Lake Charles, LA WSR-88D Dual Polarization Upgrade
February 2 - February 28, 2013

The dual-polarization radar upgrades to the Fort Polk (KPOE) and Lake Charles (KLCH) WSR-88D Doppler radars are getting ready to begin. The KPOE radar will be out of service for one to two weeks, returning to service as late as February 15th.  KLCH will undergo its upgrade shortly after KPOE is returned to service.  KLCH will likely return to service by February 28, 2013. Click here for access to radar data from nearby sites as well as other locations around the United States. During this time, radar data from the KPOE and KLCH radar will be unavailable and other surrounding radars will have to be used. This upgrade will incorporate a new technology called dual-polarization, or dual-pol, that is part of the NWS vision to build a weather-ready nation to better protect lives and livelihoods. The new technology will result in 14 new radar products that will enable us to continue providing our suite of high quality products and services to the citizens of Southwest Louisiana and Southeast Texas. This upgrade will help forecasters identify the type of precipitation that is falling as well as improve rainfall estimates.
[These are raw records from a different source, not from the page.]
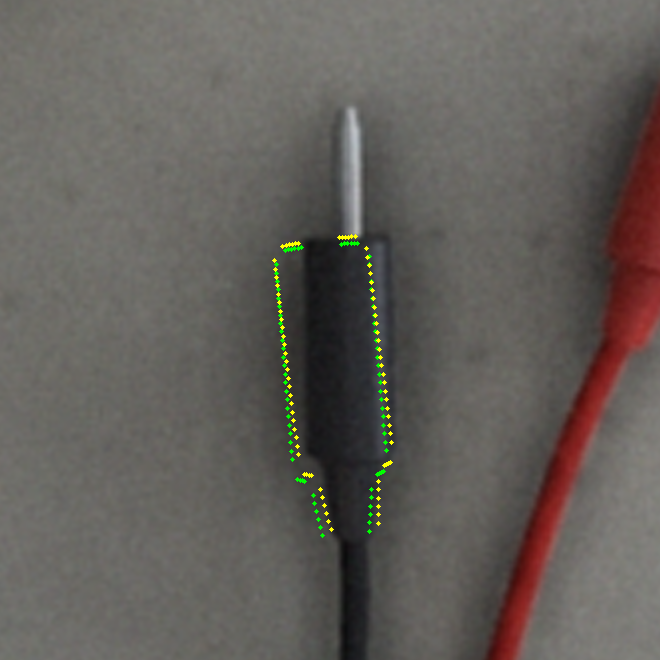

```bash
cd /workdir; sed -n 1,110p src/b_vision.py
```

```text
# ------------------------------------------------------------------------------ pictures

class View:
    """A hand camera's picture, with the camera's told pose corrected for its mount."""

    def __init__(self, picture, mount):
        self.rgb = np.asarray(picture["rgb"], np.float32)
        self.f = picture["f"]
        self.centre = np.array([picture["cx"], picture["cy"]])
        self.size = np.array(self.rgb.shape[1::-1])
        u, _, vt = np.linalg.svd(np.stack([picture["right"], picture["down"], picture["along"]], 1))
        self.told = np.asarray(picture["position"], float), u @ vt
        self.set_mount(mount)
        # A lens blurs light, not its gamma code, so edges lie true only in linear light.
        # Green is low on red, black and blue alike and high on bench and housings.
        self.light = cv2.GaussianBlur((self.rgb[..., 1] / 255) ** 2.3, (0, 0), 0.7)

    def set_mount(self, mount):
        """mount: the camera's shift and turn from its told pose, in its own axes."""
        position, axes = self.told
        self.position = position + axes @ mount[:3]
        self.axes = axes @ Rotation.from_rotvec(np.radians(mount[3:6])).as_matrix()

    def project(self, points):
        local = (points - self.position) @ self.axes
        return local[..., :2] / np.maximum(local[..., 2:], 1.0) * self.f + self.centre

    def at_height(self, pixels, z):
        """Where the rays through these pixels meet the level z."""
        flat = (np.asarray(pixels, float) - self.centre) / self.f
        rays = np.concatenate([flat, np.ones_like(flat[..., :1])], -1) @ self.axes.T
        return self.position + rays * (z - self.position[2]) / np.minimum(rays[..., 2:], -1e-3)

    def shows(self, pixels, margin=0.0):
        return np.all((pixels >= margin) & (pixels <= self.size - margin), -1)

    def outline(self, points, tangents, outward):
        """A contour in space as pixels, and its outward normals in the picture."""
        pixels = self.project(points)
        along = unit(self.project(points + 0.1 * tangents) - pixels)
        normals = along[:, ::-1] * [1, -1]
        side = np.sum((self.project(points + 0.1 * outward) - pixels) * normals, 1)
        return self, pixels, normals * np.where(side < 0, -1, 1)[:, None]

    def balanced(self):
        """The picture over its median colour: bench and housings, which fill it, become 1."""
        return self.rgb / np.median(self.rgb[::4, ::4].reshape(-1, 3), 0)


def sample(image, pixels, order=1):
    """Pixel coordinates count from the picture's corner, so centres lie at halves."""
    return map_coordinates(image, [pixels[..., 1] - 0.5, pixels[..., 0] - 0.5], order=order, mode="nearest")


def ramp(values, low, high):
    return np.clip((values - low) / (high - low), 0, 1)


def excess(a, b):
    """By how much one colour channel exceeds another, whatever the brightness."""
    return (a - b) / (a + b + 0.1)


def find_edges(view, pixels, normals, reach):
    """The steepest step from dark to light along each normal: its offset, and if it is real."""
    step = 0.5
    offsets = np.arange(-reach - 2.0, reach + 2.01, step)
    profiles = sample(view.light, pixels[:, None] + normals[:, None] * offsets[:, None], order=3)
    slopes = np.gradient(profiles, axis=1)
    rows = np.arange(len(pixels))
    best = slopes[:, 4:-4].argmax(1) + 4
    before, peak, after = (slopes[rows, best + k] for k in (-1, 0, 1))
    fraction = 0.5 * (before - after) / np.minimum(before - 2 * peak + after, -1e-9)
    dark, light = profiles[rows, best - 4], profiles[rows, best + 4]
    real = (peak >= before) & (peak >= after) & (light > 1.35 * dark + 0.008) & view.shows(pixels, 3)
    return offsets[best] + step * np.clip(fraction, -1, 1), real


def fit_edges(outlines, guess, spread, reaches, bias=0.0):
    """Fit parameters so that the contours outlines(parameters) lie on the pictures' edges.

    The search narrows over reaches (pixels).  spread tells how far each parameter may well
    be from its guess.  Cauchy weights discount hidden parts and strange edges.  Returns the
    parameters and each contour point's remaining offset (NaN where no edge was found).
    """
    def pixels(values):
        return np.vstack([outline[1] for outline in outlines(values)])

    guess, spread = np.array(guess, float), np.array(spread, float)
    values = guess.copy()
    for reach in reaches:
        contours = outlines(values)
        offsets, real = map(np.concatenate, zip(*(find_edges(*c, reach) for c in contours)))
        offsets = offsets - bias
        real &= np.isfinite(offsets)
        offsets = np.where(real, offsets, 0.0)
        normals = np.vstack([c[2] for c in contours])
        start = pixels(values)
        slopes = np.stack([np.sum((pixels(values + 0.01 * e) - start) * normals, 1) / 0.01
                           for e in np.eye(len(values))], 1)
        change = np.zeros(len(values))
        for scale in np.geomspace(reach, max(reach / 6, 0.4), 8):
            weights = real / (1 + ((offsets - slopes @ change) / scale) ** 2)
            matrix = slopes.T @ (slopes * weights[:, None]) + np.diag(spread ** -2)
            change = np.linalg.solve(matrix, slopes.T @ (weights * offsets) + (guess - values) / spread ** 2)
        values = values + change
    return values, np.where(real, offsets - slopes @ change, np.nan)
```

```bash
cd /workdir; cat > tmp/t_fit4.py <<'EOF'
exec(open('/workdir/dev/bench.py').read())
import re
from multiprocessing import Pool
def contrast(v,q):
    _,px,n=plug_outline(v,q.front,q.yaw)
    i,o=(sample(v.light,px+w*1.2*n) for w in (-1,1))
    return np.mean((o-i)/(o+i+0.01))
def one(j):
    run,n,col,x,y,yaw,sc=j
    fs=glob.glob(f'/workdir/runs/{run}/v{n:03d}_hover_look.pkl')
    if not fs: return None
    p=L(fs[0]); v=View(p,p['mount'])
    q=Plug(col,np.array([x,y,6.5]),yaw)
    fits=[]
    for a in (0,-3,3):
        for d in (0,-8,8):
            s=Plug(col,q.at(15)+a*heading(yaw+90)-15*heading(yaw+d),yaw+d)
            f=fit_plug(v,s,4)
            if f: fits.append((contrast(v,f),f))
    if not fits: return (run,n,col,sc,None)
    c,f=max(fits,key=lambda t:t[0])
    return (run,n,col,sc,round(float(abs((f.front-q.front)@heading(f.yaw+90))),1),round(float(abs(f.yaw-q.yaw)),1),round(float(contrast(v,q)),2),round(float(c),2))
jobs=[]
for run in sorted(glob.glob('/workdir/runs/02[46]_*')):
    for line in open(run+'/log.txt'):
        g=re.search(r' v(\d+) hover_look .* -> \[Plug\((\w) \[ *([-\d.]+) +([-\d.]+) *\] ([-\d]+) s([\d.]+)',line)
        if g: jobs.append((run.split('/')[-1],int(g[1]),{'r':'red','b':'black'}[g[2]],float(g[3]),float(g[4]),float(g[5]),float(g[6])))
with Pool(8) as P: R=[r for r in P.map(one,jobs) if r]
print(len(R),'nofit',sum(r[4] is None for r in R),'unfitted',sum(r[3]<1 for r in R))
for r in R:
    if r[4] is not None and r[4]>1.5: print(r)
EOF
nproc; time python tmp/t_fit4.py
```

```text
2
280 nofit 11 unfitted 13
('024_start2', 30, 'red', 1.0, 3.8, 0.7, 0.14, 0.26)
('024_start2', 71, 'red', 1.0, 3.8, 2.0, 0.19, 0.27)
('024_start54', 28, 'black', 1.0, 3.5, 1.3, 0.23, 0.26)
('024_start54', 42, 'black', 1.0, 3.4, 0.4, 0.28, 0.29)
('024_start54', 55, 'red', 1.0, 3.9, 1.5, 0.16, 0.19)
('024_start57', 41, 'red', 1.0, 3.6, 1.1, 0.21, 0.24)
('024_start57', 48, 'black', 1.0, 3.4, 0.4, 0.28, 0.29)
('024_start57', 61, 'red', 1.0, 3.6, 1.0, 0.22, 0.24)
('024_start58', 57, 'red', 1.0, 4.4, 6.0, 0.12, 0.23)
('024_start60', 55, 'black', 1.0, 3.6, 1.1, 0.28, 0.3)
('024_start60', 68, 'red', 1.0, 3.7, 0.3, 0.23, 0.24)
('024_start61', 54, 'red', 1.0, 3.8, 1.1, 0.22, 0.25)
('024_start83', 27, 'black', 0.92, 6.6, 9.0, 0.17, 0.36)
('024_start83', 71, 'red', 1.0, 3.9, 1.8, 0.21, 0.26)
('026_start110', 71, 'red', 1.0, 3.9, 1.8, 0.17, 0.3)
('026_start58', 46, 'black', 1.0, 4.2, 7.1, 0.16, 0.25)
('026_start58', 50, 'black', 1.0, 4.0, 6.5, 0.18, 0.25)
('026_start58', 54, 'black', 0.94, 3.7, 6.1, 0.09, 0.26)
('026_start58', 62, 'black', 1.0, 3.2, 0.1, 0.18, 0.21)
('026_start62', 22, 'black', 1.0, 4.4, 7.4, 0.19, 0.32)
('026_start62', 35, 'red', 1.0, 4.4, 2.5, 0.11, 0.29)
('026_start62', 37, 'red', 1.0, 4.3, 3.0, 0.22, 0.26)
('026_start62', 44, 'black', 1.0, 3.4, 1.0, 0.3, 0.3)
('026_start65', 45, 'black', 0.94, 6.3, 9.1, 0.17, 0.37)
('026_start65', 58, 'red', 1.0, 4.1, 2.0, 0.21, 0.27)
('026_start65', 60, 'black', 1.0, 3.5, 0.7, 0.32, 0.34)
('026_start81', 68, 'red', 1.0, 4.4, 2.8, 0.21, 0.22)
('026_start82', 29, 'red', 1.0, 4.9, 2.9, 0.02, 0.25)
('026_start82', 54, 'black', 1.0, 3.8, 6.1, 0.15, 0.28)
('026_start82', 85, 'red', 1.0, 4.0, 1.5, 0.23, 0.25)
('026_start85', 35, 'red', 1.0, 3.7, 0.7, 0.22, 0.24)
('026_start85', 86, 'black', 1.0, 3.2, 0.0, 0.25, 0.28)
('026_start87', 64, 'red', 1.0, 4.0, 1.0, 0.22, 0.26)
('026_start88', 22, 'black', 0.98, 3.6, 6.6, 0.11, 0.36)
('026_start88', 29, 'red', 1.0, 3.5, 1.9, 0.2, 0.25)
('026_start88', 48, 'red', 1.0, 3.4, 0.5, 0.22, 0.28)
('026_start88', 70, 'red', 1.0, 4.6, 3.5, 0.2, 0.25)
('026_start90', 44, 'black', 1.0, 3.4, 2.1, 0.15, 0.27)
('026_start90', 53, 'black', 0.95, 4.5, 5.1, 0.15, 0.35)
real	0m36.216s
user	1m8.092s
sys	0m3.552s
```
We strongly encourage all users of these new products to complete a series of online training modules that were recorded by the Warning Decision Training Branch (WDTB). Modules are available for non-NWS meteorologists and non-meteorologists through this website.

What is Dual-Pol?

The current doppler radars transmit and receive pulses of radio waves in a horizontal orientation. As a result, the radar only measures the horizontal dimensions of targets (e.g. cloud and precipitation droplets). Dual-polarimetric radar transmits and receives pulses in both a horizontal and vertical orientation. Therefore, the radar measures both the horizontal and vertical dimensions of targets. Since the radar receives energy from horizontal and vertical pulses, we can obtain better estimates of the size, shape, and variety of targets. It is expected that this will result in significant improvements in the estimation of precipitation rates, the ability to discriminate between precipitation types (e.g. hail vs. rain), and the identification of non-meteorological returns.

Current NWS doppler radar
Dual-pol radar
Current NWS doppler radar Dual-polarimetric radar

Dual Polarization Technology As Explained by "That Weather Show"

 

Benefits of Dual-Pol
  • Improved accuracy of precipitation estimates, leading to better flash flood detection
  • Ability to discern between heavy rain, hail, snow, and sleet
  • Improved detection of non-meteorological echoes (e.g. ground clutter, chaff, anomalous propagation, birds, and tornado debris)
  • Detection of aircraft icing conditions
  • Identification of the melting layer (e.g. bright band)

Dual-Pol will not improve tornado lead times or be able to provide exact precipitation type on the ground.

Dual-Pol Products & Applications
The base radar products that have been available to users are base reflectivity, base velocity, and spectrum width. Three new base products will be available after the dual-pol upgrade, including differential reflectivity (ZDR), correlation coefficient (CC), and specific differential phase (KDP). In addition to these three new base products, there will be several dervied products. These include a melting layer (ML) product, a hydrometeor classification algorithm (HCA) product, and eight new precipitation products. Hover your mouse over the labels below to see examples of the three new dual-pol base products and a derived product called Hydrometeor Classification Algorithm (HCA). Images courtesy of the Warning Decision Training Branch.

Differential Reflectivity

APPLICATIONS
Using correlation coefficient to identify tornadic debris in a thunderstorm.
In the case of the Adairsville, GA tornado, meteorologist were able to detect a debris signature in the correlation coefficient (CC) field. The very low (blue) values of CC indicate that the signal there is not do to water or precipitation.



Using differential reflectivity to identify a hail core
In the case of severe storms, meteorologists are able to detect a hail signature in the differential reflectivity field (zdr). The slightly low (green and blue) values of ZDR indicate that the hydrometeors in that region are more spherical rather than rain drops which tend to appear more oval in shape.



Using correlation coefficient to identify the melting layer and thunderstorm updrafts
In the case of the winter weather, meteorologists can detect when ice melts to snow in the CC field. The yellow (blue) values of CC indicate that the hydrometeors are undergoing a transition as they fall to the ground.  Addtionally during updrafts when liquid water is forced upward, dual-pol is able to detect a difference in the field between the ice crystals and the liquid water being forced upward.



Using specific differential phase to identify the melting layer and thunderstorm updrafts
Addtionally, meteorologists can detect when the melting layer and updrafts in the specific differential phase field. The lighter red values of KDP indicate that the hydrometeors are undergoing a phase transition as they fall to the ground or in the case of the updraft, some hyrdometeors are a different phase from the surrounding ice crystals.